RIGHT TO REPLY: SA constitution can't be a tool with which to suppress democracy in the Western Cape

RIGHT TO REPLY: Why Pierre de Vos is Wrong about Cape Independence

It does not matter what the people want, and it does not matter what their duly elected political leaders want. It does not matter that the provincial premier can technically call a referendum, and it does not matter how the electorate would vote even if there were to be one - the South African president could and would ignore the outcome in any event. Finally, and just to make sure everyone completely grasps their place in South Africa’s constitutional democracy, section 235 of the South African constitution was a ruse inserted to dupe and placate the political right.

Anyone who thinks otherwise is either a “liar or embarrassingly ignorant”, and you should feel “free to mock them”.
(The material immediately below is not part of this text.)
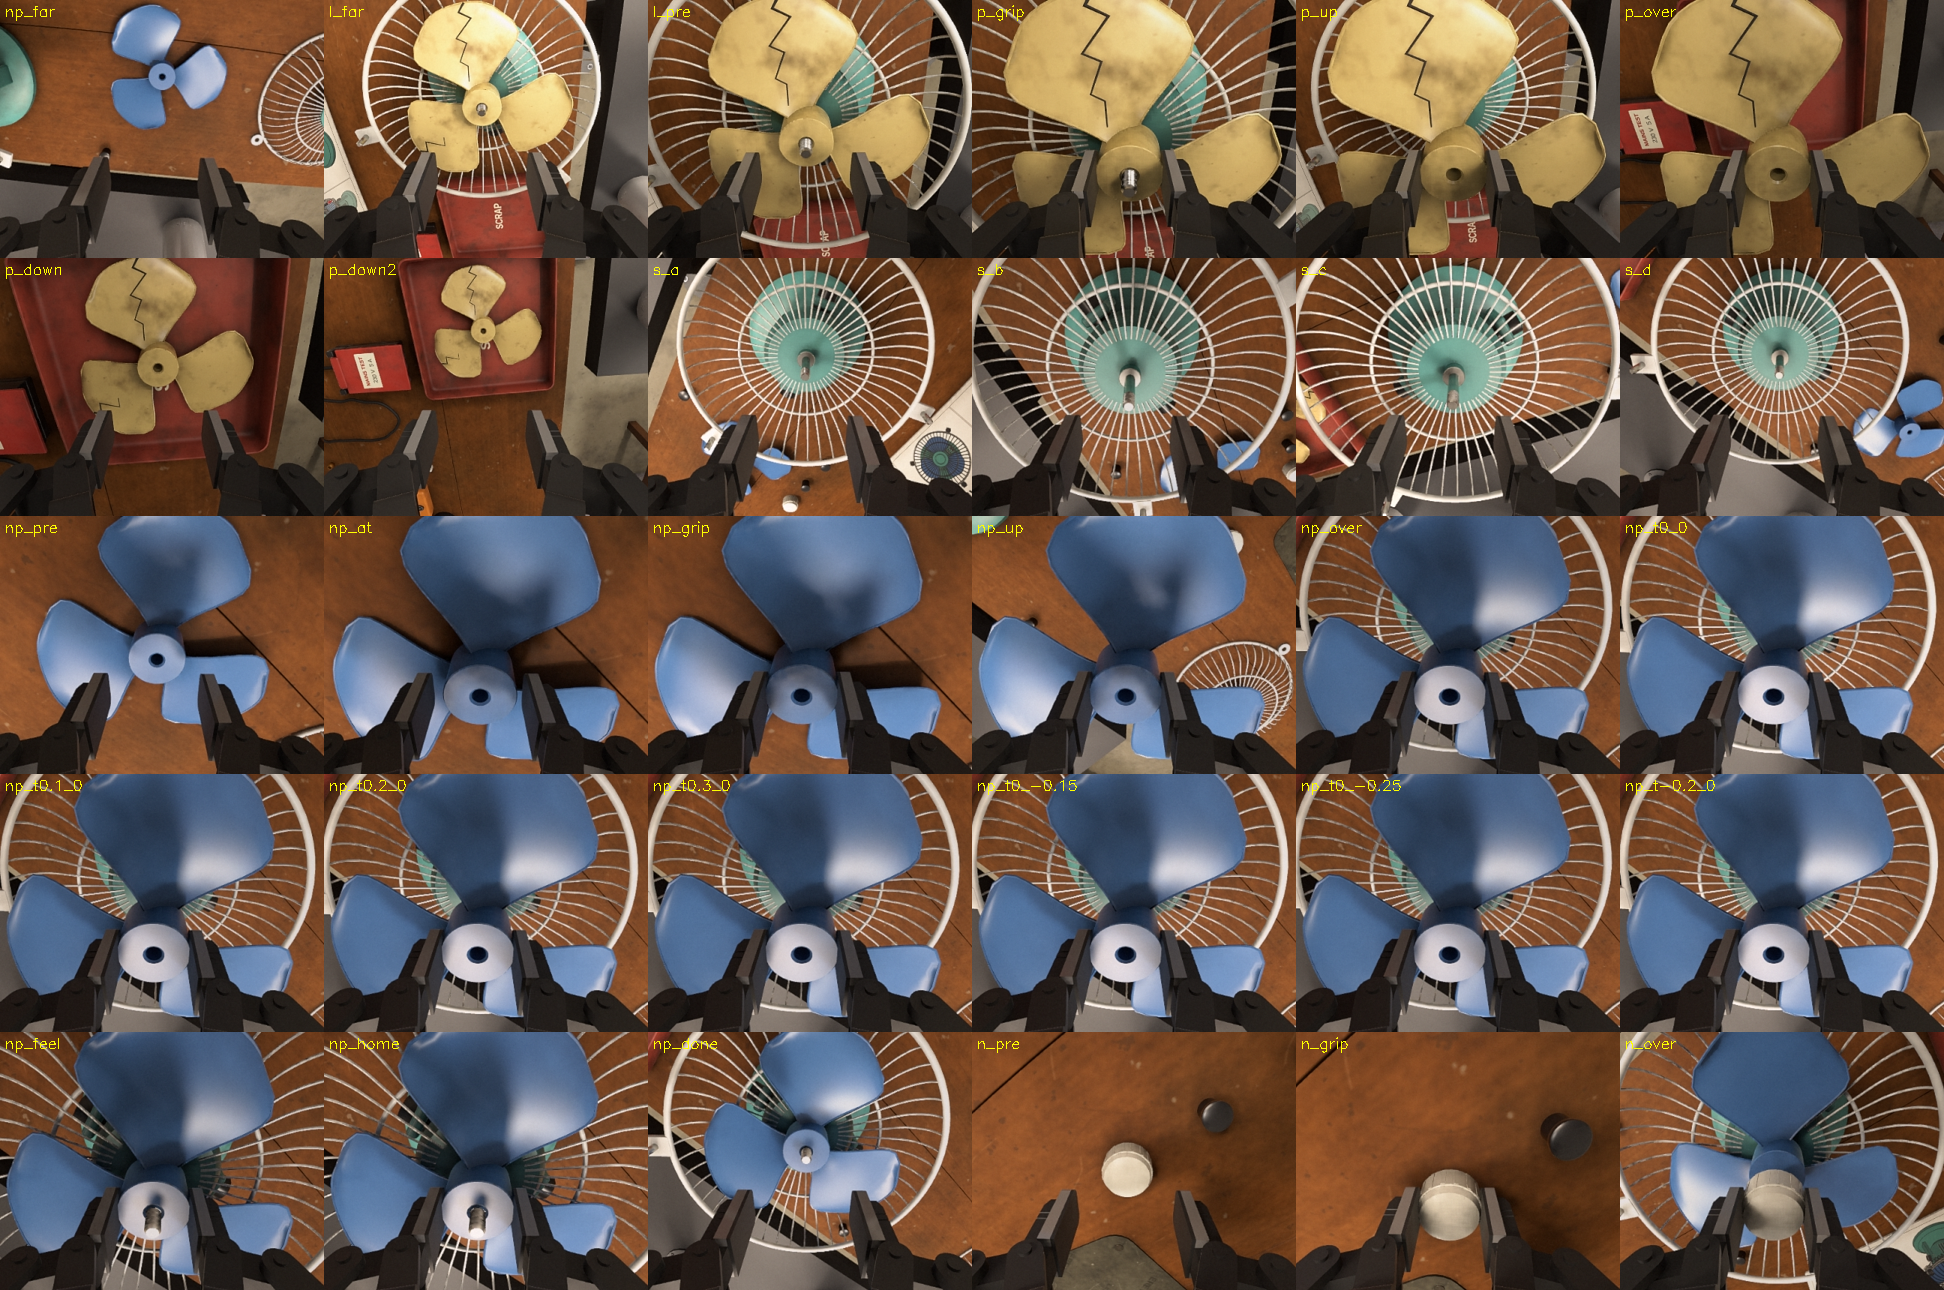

This is the summary of Pierre de Vos’s article on Cape Independence and the Cape Independence Advocacy Group (CIAG) which was published in the Daily Maverick. An article de Vos gleefully described on Twitter by stating:

“I had fun explaining why the campaign for Cape independence is really a political impossibility, and why claiming a referendum would help to do the trick is at best idiotic and at worst a good old lie.”

Values underpinning Cape Independence

Let us just reflect for a moment on why the CIAG is peacefully pursuing independence in the first place.

The very first paragraph on their website reads:

“The ANC government is leading us into an economic and social disaster. The Western Cape has consistently rejected their agenda, but our democratic voice is rendered redundant by a system where our government is not chosen by us, but despite us.”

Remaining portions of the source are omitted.